On this date – April 7, 2017 – at 22 UTC (5 p.m. Central Time; translate to your time zone), our planet Earth passes most nearly between the sun and the outer planet Jupiter for this year. Earth’s faster movement places Jupiter opposite the sun. Astronomers call this event an opposition of Jupiter.

Because Jupiter is opposite the sun, it’s now rising in the east around sunset, climbing highest in the sky at midnight and setting in the west around sunrise. It shines more brightly than any star in the evening sky, and is the second-brightest planet, after Venus. But Venus only shines for a short while before sunrise at present while Jupiter stays out all night long. Before dawn now, you might catch them both: Venus blazing low in the east and Jupiter, a bit fainter but still brighter than any star, shining in the west.

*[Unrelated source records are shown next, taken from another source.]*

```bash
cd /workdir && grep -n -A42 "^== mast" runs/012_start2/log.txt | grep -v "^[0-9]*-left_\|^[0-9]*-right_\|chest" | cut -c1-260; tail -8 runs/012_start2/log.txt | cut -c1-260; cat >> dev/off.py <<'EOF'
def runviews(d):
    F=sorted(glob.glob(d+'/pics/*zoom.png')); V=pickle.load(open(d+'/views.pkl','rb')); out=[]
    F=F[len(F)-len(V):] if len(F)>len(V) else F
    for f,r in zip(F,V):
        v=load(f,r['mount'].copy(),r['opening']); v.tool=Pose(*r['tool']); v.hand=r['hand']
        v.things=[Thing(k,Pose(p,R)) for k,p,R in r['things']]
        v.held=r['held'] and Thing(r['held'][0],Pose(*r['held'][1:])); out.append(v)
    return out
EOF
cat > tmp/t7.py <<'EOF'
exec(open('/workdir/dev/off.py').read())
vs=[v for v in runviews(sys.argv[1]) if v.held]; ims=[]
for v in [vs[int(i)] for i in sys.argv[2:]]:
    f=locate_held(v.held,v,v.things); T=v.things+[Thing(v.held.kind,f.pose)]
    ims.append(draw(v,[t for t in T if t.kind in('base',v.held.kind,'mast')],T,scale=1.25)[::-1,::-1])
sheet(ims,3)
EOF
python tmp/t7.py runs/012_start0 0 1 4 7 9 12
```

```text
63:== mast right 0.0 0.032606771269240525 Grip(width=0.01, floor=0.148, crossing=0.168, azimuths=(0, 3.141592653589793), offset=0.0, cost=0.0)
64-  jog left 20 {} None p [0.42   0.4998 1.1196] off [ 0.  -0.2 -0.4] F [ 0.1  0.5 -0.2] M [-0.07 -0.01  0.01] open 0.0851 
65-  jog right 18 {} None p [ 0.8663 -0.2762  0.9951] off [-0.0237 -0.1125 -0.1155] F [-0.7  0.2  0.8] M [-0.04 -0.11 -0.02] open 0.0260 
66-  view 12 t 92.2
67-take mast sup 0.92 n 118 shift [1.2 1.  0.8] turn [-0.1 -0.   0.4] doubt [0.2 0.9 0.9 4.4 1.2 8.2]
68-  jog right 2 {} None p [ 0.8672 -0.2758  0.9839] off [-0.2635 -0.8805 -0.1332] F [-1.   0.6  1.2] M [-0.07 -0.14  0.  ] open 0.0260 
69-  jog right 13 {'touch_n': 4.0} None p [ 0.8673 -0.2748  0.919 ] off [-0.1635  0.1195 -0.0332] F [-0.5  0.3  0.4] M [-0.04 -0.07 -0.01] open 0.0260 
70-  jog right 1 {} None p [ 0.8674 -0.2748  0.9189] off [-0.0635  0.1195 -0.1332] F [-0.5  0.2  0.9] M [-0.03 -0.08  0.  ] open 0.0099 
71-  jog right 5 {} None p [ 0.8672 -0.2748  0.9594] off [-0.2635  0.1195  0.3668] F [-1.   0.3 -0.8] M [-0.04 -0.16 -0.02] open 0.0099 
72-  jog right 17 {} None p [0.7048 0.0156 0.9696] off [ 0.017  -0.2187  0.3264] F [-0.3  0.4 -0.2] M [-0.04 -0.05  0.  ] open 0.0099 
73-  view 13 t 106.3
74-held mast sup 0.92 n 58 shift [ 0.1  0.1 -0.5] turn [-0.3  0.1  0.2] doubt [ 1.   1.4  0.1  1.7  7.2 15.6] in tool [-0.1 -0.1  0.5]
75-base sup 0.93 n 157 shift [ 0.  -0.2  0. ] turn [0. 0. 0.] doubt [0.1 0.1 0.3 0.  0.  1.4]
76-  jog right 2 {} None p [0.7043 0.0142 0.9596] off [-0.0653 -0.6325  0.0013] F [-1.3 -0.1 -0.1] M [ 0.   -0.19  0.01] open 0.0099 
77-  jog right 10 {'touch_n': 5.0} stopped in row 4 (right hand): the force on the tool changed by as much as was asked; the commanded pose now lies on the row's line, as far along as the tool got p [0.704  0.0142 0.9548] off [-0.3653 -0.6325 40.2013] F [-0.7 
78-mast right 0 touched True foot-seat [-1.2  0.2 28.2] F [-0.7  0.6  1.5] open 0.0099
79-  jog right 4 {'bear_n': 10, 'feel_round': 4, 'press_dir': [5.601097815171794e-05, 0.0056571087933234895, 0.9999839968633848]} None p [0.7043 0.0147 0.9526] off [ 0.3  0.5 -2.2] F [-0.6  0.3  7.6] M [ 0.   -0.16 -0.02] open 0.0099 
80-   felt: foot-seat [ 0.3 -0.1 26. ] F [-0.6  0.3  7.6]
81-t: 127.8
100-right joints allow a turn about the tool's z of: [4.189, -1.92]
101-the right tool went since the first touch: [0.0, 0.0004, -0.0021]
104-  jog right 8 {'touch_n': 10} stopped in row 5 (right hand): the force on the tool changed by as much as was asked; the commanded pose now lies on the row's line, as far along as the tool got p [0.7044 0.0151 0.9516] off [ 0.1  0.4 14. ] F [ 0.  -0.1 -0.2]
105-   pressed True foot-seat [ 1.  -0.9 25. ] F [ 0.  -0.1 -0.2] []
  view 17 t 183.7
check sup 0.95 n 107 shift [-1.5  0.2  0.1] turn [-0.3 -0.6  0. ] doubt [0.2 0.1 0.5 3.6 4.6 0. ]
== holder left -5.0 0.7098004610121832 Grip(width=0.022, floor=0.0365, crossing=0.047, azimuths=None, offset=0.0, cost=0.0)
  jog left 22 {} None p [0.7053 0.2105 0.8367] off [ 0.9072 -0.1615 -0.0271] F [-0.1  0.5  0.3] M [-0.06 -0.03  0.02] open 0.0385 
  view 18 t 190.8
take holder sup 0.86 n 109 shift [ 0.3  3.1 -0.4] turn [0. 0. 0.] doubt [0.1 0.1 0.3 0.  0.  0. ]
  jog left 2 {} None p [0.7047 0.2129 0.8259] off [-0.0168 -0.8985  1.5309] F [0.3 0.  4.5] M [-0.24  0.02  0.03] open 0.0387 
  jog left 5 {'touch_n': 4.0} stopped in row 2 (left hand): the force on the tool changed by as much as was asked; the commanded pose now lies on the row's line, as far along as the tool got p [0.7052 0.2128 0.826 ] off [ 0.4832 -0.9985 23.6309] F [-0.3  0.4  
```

Jupiter comes to opposition about every 13 months. That’s how long Earth takes to travel once around the sun relative to Jupiter. As a result – according to our earthly calendars – Jupiter’s opposition comes about a month later each year. Last year – in 2016 – Jupiter’s opposition date was March 8. Next year – in 2018 – it’ll be May 9.

Jupiter and Spica near the moon last month (March 2017), from our friend Rita Raina.

Jupiter is now ascending in the east after sunset. The moon will pass Jupiter (and Spica) on April 9, 10 and 11. Read more.

Jupiter’s closest approach to Earth for the year always falls on or near this planet’s opposition date. In 2017, Jupiter comes closest to Earth one day after its opposition date, on April 8, coming to within 414 million miles (666 million km) of Earth.

At this 2017 opposition, Jupiter shines in front of the constellation Virgo the Maiden. The close 1st-magnitude star to Jupiter is Spica, the brightest light in Virgo. However, dazzling Jupiter – a planet in our own solar system, and therefore much closer to us – outshines this star by over 20 times.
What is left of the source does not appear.